Efficient parameter-robust numerical methods for singularly perturbed semilinear parabolic PDEs of convection-diffusion type

This paper is concerned with a class of singularly perturbed semilinear parabolic convection-diffusion initial-boundary-value problems exhibiting a boundary layer. This type of model problem often appears in modeling various physical phenomena, particularly, in mathematical biology; and thus, it requires effective numerical techniques for analyzing them computationally. For this purpose, we approximate the considered nonlinear problem by developing two efficient fitted mesh methods followed by the extrapolation technique. The first one is the fully implicit fitted mesh method which utilizes the implicit-Euler method for the temporal discretization; and the other one is the implicit-explicit (IMEX) fitted mesh method which utilizes the IMEX-Euler method for the temporal discretization. The spatial discretization for both the numerical methods is based on a new hybrid finite difference scheme. To accomplish this, the spatial domain is discretized by an appropriate layer-adapted mesh and the time domain by an equidistant mesh. At first, we analyze stability and study the asymptotic behavior of the analytical solution of the governing nonlinear problem. Then, we perform stability analysis and establish the parameter-uniform convergence of both the newly proposed methods in the discrete supremum norm.
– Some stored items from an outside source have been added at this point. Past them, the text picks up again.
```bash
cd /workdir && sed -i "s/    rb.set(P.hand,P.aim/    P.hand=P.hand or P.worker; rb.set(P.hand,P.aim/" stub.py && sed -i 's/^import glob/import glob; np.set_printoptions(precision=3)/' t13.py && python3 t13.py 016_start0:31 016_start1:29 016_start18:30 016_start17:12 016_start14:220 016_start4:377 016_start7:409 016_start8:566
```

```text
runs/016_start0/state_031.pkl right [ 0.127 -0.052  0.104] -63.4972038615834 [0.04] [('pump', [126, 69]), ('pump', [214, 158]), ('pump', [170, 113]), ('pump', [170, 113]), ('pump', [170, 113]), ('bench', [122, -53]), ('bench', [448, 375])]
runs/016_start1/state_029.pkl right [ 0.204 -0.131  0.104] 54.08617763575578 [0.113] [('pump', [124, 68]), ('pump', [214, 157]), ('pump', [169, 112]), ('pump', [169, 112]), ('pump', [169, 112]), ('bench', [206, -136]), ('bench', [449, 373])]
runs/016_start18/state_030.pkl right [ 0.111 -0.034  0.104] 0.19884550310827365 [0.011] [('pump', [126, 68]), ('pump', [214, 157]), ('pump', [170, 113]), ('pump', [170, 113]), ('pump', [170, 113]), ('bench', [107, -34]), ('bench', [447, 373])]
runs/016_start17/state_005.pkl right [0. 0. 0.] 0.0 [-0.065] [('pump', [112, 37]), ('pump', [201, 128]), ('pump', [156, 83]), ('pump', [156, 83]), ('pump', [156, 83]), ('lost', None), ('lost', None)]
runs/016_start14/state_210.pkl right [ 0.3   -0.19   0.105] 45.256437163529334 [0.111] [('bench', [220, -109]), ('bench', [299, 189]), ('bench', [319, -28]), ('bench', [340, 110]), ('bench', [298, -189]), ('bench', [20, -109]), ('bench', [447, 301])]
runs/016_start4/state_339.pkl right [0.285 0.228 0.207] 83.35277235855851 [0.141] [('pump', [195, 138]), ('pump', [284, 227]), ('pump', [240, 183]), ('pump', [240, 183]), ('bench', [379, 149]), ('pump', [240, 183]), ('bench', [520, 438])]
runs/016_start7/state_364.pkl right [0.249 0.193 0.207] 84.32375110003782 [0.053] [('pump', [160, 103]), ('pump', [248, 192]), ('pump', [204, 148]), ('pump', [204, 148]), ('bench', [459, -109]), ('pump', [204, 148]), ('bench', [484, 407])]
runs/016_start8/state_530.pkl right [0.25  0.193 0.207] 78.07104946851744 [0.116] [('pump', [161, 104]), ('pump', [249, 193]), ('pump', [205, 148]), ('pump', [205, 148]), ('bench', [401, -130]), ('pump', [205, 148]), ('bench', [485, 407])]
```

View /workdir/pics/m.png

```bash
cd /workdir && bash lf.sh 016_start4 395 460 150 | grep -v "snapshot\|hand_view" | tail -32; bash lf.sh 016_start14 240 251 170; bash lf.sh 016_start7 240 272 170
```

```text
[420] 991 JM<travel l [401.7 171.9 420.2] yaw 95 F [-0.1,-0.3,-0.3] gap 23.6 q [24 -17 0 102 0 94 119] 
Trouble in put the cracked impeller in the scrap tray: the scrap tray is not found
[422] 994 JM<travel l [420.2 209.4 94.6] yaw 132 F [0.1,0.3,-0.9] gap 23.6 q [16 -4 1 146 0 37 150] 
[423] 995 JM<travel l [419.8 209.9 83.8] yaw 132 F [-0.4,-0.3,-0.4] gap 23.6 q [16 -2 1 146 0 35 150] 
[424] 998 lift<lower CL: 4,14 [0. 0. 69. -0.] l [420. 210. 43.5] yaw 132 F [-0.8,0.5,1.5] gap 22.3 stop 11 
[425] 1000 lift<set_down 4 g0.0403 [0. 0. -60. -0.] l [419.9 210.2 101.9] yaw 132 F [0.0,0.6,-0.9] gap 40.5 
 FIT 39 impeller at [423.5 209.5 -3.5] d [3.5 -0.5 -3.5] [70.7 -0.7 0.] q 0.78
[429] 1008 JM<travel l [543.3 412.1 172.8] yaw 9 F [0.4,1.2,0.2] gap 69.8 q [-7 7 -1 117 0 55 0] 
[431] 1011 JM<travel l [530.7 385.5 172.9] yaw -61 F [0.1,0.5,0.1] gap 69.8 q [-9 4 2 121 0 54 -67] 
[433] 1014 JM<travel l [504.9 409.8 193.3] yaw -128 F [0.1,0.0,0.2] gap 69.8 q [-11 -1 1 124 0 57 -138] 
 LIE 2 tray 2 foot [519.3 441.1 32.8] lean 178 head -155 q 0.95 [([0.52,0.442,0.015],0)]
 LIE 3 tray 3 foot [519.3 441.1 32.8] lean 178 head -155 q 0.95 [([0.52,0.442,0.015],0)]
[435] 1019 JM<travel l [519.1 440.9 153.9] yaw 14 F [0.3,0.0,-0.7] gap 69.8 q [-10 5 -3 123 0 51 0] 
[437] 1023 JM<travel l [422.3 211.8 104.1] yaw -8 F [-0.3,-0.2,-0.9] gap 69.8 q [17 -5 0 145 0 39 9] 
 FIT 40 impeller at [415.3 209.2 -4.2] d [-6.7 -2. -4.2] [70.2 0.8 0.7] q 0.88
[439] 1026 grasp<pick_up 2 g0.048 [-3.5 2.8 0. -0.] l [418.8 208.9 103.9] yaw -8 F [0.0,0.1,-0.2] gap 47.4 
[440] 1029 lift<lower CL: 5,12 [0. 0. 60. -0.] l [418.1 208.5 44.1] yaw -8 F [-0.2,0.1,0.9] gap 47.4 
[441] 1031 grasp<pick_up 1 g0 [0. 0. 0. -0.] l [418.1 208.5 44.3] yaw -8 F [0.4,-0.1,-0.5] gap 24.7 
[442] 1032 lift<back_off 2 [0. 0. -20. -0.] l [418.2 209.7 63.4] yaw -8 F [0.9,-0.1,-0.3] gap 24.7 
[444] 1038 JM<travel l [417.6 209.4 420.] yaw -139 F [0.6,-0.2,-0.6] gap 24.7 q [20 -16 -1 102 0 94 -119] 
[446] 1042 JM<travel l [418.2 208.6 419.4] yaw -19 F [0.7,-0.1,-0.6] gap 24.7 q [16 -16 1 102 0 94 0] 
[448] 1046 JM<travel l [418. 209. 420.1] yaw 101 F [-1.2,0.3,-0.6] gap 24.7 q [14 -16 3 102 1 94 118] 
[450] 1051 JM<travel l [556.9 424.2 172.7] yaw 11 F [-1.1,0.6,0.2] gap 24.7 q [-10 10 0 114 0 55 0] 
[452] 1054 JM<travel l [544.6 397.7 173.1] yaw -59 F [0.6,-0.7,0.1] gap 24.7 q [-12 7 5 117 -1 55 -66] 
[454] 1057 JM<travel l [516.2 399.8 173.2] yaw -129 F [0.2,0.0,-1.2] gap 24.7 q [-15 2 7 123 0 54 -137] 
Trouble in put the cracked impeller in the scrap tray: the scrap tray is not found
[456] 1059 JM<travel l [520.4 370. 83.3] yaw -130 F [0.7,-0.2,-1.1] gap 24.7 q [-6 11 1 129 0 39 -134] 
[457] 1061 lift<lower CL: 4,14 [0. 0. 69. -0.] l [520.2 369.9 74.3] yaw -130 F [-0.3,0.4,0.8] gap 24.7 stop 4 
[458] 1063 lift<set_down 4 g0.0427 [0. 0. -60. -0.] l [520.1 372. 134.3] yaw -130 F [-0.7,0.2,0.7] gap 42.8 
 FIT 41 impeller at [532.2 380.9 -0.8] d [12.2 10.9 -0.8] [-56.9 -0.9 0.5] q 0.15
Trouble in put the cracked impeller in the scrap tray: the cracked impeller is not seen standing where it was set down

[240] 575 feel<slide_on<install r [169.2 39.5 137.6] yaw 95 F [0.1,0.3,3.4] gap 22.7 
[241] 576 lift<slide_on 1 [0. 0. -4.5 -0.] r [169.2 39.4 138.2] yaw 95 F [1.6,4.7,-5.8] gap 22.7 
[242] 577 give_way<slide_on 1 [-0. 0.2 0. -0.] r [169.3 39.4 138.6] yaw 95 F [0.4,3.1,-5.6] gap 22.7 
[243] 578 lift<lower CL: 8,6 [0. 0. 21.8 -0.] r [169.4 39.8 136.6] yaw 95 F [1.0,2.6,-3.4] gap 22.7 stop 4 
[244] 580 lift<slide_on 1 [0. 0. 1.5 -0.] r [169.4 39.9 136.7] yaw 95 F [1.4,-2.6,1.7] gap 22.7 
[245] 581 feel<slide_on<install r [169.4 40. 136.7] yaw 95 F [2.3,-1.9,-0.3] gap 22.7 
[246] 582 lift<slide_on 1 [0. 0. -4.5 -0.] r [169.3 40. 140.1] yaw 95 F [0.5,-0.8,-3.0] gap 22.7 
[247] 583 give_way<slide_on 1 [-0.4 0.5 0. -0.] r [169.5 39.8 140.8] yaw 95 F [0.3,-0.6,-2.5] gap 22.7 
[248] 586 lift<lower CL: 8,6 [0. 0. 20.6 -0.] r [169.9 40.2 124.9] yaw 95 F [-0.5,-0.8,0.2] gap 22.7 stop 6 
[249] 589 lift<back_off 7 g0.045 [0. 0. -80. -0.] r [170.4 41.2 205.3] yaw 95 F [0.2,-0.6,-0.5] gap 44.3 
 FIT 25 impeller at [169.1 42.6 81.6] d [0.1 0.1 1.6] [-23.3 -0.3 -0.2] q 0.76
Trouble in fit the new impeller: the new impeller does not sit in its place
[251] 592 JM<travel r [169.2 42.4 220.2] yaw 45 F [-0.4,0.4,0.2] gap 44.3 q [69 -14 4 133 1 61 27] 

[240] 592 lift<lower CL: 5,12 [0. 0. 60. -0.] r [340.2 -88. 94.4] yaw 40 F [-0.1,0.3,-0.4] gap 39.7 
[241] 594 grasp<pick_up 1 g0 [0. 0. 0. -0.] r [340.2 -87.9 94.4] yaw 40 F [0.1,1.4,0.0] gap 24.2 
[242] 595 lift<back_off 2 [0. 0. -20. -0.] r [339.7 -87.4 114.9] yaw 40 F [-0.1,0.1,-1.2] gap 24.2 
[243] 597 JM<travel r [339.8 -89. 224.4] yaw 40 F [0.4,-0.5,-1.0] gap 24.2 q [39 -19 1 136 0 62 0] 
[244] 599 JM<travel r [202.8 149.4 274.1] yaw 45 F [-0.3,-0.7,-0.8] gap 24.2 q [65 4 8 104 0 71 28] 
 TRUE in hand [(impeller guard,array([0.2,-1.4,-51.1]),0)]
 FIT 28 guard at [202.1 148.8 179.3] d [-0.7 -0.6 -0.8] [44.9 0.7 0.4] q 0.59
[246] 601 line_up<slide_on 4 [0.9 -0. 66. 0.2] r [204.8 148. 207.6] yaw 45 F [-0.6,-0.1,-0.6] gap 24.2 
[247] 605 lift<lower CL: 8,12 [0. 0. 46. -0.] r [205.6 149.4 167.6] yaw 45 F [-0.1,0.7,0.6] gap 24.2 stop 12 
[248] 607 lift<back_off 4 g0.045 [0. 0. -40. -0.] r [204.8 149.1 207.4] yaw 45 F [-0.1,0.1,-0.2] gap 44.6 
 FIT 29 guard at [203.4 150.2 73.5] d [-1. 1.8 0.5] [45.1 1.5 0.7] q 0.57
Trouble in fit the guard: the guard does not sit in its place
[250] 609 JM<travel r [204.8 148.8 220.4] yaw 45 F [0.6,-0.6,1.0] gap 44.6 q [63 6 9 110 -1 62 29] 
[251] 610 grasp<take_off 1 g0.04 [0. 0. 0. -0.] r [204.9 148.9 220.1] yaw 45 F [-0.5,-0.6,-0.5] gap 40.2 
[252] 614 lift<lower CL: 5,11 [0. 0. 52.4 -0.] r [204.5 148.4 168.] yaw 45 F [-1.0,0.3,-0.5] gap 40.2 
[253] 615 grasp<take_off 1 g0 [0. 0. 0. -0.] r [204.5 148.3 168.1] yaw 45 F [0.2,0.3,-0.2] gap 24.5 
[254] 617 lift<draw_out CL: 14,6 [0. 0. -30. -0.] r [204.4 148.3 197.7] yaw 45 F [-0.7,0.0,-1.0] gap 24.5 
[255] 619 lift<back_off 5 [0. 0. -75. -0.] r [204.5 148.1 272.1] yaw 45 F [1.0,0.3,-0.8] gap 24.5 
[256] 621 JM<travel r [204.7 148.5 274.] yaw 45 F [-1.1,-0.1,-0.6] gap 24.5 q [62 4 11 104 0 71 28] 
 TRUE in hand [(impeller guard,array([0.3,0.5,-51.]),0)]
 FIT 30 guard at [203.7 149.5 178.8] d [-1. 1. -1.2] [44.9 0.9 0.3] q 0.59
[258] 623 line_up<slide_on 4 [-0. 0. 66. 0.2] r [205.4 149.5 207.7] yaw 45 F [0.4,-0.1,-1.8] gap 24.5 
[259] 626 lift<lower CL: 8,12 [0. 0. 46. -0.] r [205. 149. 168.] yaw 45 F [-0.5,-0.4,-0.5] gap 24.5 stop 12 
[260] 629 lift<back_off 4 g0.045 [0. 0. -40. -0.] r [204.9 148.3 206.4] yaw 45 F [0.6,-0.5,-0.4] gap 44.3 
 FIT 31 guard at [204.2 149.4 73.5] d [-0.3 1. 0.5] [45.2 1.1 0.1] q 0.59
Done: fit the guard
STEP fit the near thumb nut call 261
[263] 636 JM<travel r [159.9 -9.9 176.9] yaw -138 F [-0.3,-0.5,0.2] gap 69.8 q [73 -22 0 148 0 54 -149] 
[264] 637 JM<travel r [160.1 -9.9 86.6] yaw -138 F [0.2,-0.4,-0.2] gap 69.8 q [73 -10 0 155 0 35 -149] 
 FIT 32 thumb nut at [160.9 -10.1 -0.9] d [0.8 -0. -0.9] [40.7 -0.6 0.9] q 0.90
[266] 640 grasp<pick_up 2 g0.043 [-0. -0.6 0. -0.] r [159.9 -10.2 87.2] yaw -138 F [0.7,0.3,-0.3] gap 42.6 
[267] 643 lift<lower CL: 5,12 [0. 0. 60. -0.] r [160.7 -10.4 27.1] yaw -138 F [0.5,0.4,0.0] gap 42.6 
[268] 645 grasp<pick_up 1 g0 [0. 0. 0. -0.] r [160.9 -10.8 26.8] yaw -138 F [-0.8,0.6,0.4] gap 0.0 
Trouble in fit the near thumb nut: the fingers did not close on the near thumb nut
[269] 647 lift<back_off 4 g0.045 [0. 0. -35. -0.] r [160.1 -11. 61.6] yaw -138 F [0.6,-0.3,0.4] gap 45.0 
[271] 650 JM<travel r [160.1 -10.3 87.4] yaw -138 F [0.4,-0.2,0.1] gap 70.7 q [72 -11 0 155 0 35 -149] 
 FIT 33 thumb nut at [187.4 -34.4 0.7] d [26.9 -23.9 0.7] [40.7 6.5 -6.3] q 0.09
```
Thereafter, we analyze the Richardson extrapolation technique solely for the time variable to improve the order of convergence in the temporal direction. Hereby, we provide a comparative error analysis to achieve parameter-robust higher-order numerical approximations (concerning both space and time) for the considered nonlinear problem utilizing two new algorithms on a nonuniform grid. The theoretical outcomes are finally supported by the extensive numerical experiments, which also include comparison of the proposed numerical methods along with the fully-implicit upwind method in terms of the order of accuracy and the computational cost.